In short, they are damned if they do and damned if they don’t. If any element of their experience overlaps with the broad ‘indicators’ of modern slavery, they will be told to enter the NRM. But regardless of whether they agree to enter or refuse, the Home Office may now have a reason for suspicion that could negatively affect their future asylum decision.
For these people, having signs of trafficking in their histories is therefore potentially damaging. Referrals are largely filled out by the Home Office and frontline staff, but their existence can later be used to suggest deception on the part of the people seeking asylum. If the Home Office later fails to find evidence of the trafficking it or other frontline workers have raised alarms about, it is the applicant who will suffer.
As such, asylum seekers would be better off if the NRM did not exist.
Resisting the NRM
Abolishing the NRM sounds drastic, but believing that it should continue because more ‘genuine victims’ are being identified and supported each year is also misguided. The NRM is growing in spite of widespread resistance and harm.
Since 2015, public authorities in England and Wales have had a ‘duty to notify’ the Home Office of anyone who is suspected of being a victim of modern slavery but who refuses to enter the NRM. In 2024, 5,598 Duty to Notify reports were sent to the Home Office, alongside 19,125 referrals. That means that around one person in five rejected entering the NRM, and first responders don’t always fill out those forms when people refuse.
What’s more, not everybody who did end up entering the NRM did so of their own free will. My research shows that people are being referred into the NRM because they are not told about the referral (despite it requiring consent), or are misinformed about it, or are coerced into it.

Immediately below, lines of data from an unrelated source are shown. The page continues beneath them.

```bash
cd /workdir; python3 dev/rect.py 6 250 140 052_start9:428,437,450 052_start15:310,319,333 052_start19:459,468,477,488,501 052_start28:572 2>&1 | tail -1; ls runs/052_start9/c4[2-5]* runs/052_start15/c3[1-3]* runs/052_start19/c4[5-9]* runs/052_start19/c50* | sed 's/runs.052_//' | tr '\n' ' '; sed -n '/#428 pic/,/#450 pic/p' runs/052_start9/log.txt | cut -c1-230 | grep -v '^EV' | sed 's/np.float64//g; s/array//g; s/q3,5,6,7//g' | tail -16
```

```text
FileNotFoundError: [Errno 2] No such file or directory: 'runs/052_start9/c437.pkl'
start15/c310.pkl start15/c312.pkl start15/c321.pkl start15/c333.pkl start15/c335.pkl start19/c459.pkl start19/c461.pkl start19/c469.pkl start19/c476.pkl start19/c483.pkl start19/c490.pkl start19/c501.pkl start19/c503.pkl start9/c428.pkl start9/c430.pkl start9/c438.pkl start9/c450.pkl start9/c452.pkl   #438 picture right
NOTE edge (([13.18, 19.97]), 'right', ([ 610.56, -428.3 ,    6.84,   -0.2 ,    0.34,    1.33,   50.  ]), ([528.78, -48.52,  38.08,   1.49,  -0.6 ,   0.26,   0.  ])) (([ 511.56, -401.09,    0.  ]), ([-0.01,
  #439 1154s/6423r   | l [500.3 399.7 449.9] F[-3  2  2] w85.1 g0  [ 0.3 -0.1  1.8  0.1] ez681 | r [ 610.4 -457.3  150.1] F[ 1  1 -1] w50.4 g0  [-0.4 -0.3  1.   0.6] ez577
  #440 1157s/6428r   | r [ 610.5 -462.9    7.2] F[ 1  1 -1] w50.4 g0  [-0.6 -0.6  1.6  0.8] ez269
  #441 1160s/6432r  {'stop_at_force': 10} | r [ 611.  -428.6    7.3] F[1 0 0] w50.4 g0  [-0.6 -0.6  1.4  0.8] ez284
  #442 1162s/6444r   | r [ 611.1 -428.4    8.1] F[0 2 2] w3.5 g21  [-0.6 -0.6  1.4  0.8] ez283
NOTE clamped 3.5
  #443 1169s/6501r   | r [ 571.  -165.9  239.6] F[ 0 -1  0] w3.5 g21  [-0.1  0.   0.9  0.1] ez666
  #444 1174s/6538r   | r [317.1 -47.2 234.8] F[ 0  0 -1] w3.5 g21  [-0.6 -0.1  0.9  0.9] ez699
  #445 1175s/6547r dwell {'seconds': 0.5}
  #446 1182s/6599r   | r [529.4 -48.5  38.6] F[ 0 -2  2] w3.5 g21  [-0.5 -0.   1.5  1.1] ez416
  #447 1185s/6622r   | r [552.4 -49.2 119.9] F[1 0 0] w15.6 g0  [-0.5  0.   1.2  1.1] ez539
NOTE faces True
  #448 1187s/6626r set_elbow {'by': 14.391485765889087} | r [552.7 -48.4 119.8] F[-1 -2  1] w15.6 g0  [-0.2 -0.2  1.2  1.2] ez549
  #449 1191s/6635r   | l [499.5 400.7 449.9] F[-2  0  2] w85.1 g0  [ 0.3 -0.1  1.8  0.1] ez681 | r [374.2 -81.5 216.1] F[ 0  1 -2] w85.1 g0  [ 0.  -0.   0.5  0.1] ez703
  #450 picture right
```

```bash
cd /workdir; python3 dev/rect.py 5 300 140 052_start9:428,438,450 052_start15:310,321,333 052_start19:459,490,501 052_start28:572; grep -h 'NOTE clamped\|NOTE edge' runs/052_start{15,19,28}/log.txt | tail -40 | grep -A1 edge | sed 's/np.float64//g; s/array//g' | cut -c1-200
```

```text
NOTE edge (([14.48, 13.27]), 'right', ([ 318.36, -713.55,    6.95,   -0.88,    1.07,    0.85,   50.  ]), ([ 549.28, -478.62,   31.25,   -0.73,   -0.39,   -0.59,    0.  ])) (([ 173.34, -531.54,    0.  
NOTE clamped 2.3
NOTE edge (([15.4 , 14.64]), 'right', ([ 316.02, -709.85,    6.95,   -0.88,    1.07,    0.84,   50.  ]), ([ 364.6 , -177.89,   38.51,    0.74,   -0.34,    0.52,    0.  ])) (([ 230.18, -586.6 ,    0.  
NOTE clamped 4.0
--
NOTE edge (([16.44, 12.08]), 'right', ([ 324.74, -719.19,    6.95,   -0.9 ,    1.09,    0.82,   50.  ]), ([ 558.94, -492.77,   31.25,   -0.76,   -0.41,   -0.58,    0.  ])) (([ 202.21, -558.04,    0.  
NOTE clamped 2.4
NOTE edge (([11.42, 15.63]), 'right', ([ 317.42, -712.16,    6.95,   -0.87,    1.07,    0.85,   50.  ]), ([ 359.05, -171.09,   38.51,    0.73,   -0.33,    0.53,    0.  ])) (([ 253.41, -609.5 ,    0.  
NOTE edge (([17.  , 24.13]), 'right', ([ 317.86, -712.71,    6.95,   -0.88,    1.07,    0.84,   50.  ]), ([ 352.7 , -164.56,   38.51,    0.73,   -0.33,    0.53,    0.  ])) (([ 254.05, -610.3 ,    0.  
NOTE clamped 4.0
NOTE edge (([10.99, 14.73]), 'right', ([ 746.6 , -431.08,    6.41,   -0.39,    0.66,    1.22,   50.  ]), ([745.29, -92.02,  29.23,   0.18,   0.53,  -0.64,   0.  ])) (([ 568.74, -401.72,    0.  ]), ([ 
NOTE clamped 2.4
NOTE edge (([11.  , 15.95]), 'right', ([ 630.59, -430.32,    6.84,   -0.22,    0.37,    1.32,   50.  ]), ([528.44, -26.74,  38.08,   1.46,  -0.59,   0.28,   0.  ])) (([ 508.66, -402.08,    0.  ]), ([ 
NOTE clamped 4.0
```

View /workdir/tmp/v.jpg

This is what it takes to grow the NRM on this scale, because the NRM does more harm than just threatening to damage asylum claims. Thousands who enter receive no support at all, and people who do are subject to impoverishing conditions. By delaying asylum decisions for people inside the NRM, the NRM prolongs their impoverishment for months or years because asylum decisions are paused until NRM decisions are finalised. Thousands of people are referred into the NRM more than once, so many have experience of what they are refusing to enter.
Rather than protecting them from the brutalities of the immigration system, being identified as a potential victim of trafficking is causing serious harm to migrant people in the UK. Yes, some people in particular circumstances are currently better off consenting to the NRM. For instance, some have used positive NRM decisions to appeal a rejected asylum claim that was based on a fear of re-trafficking. While NRM decisions can carry weight in these scenarios, its input is not strictly necessary – judges can independently assess evidence and reach their own conclusions on whether a person has been trafficked. Regardless, if we step back and consider the NRM’s overall impact rather than its best possible impacts on a few, it becomes clear that the NRM needs to go.
This holds for UK nationals as well. Being identified as a victim of modern slavery does not provide meaningful support. But it can result in increased surveillance and control, as well as the splitting up of families and social networks. Here, as elsewhere, mechanisms for the oppression of migrant people with insecure status are being extended to the citizenry.
Contrary to the prevailing lens in which our eyes are fixed on the legal possibilities of the NRM, we must instead take seriously that the NRM can negatively affect people’s asylum claims (whether they enter or not) and perpetuate their impoverishment. This may come as a surprise to those invested in seeing the NRM as a pathway for emancipation. But it is nonetheless the case.
It is time to stop trying to reform the NRM bureaucracy, but to abolish it. Asylum seekers would be better off without it.